To protect their crops from pests, Metropolis Farms instead uses carnivore plants they have dubbed "terminator plants" to kill bugs. They plant them between each of their super towers so they can lure the bugs in with their scent and devour them.
Another benefit about his particular crops Griffin pointed out is that because they deliver to restaurants, and grocery stores mostly in a one hour radius, their produce is a lot fresher than those that travel long distance because the average vegetable loses 60 to 70 percent of its nutrition and taste during shipment.
To make their production even more sustainable, they have reduced energy output through the use of robotics and hope to be using solar energy soon as well.

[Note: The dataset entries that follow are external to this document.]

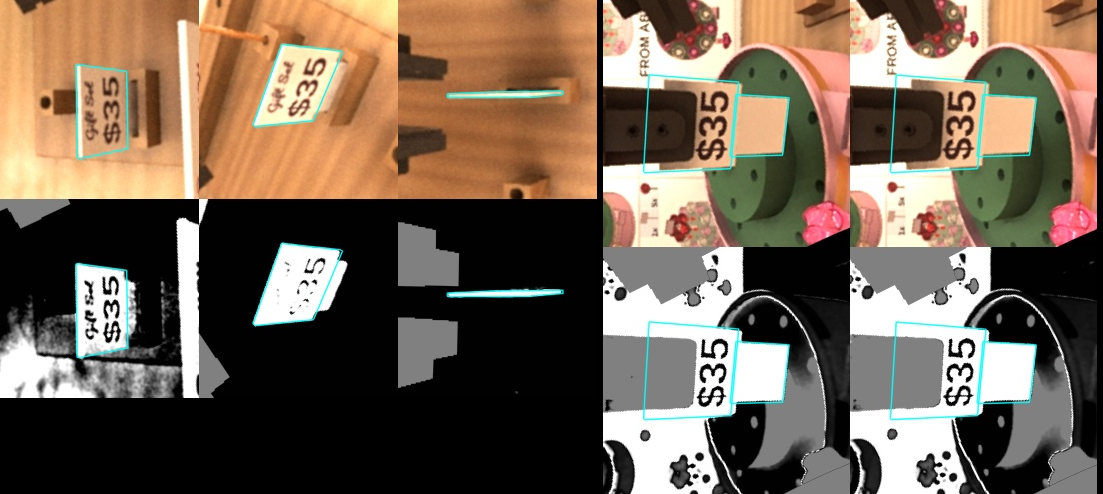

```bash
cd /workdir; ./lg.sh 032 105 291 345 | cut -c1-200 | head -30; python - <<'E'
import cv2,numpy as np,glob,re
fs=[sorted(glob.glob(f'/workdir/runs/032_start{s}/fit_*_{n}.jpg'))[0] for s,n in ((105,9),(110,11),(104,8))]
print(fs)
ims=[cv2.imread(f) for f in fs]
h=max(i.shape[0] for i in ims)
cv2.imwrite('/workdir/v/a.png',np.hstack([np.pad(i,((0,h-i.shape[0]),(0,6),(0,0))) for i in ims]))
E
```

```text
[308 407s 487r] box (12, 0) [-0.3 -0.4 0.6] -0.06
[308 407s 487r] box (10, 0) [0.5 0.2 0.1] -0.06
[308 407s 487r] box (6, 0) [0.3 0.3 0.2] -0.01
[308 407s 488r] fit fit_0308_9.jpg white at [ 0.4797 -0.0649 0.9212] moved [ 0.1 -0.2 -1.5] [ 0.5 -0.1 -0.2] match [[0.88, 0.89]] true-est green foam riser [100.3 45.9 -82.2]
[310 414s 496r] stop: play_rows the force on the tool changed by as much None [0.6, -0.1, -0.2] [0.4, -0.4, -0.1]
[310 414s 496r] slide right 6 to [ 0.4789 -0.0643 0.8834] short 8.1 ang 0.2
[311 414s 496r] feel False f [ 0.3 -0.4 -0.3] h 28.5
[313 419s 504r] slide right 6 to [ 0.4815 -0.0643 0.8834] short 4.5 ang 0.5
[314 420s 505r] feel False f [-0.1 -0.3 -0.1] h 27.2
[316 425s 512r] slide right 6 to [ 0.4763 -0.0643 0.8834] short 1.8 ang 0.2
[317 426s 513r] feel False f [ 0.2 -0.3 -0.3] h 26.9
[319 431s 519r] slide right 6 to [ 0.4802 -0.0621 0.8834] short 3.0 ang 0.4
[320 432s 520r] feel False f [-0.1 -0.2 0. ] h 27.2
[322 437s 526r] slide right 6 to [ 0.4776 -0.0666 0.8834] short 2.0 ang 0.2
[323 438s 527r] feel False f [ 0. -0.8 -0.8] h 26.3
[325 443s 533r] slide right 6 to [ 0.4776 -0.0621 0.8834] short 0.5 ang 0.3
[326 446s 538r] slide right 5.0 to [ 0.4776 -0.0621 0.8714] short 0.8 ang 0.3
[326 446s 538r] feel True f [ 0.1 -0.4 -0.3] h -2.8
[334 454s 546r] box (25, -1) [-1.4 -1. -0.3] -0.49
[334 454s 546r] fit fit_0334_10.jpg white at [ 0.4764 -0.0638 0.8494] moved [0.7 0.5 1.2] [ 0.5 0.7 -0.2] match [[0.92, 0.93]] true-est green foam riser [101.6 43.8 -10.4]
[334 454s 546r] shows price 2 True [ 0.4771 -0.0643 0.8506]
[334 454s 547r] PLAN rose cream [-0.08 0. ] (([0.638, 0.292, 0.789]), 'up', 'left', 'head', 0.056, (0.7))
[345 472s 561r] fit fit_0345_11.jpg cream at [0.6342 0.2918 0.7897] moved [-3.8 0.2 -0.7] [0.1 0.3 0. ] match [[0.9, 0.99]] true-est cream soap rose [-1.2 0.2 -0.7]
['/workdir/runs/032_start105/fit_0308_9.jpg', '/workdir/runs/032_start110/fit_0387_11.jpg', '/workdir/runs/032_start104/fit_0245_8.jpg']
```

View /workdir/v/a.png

Griffin added, "We can produce over 10 times the micro greens from the same space as a traditional micro green farm, while using half the energy and a minuscule amount of water."

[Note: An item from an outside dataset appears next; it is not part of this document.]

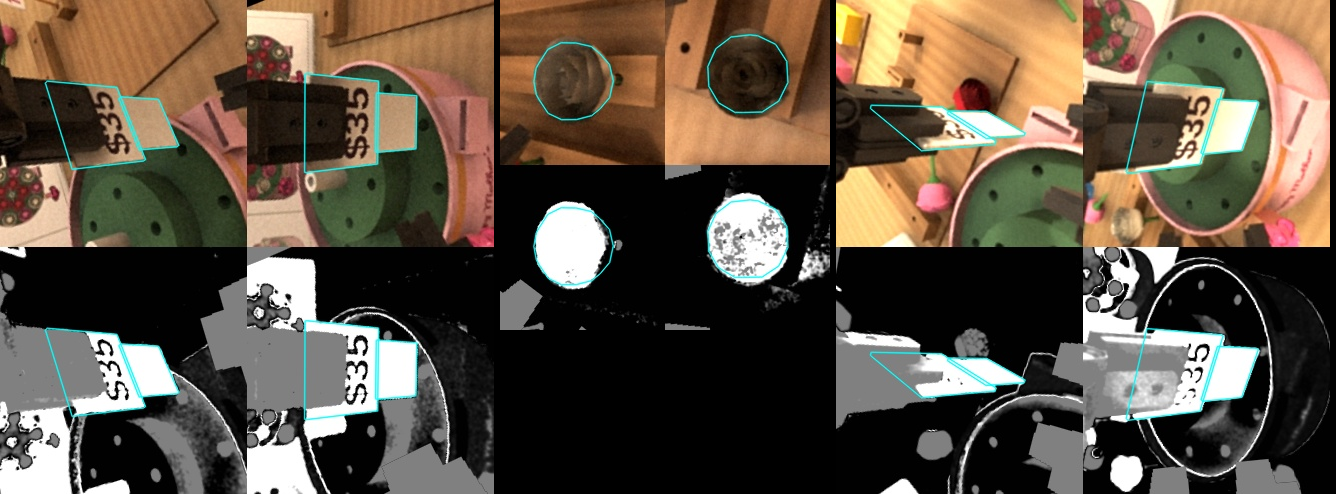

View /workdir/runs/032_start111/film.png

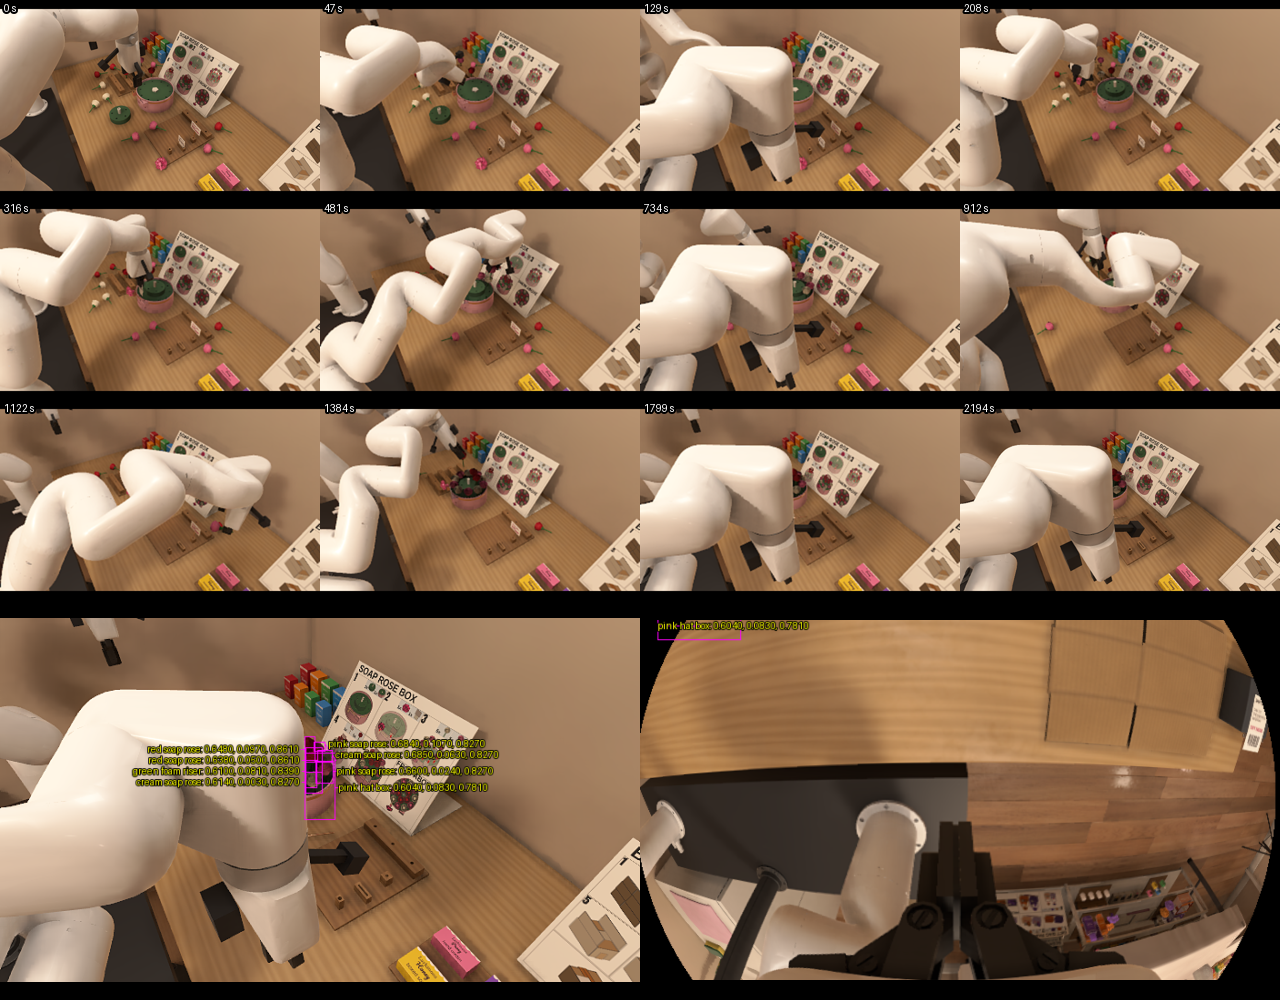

Just opened last January, Griffin said that they are not shooting to be world's largest vertical farm. "Giant vertical farms have the same problems as large agriculture. We want to be largest network of farms. Our vision is to create a local network of farms partnering with people in the community."
"We want to grow farmers too. We want to bring back artisan farmers," he added.
They are hoping to set up farms in other Philadelphia area locations like University City and King of Prussia and to other cities like New York City, Washington D.C and Baltimore. They also want to eventually offer a noncommercial license for people to grow their vertical farms using Metropolis Farms' Revolution Vertical Farming Technology.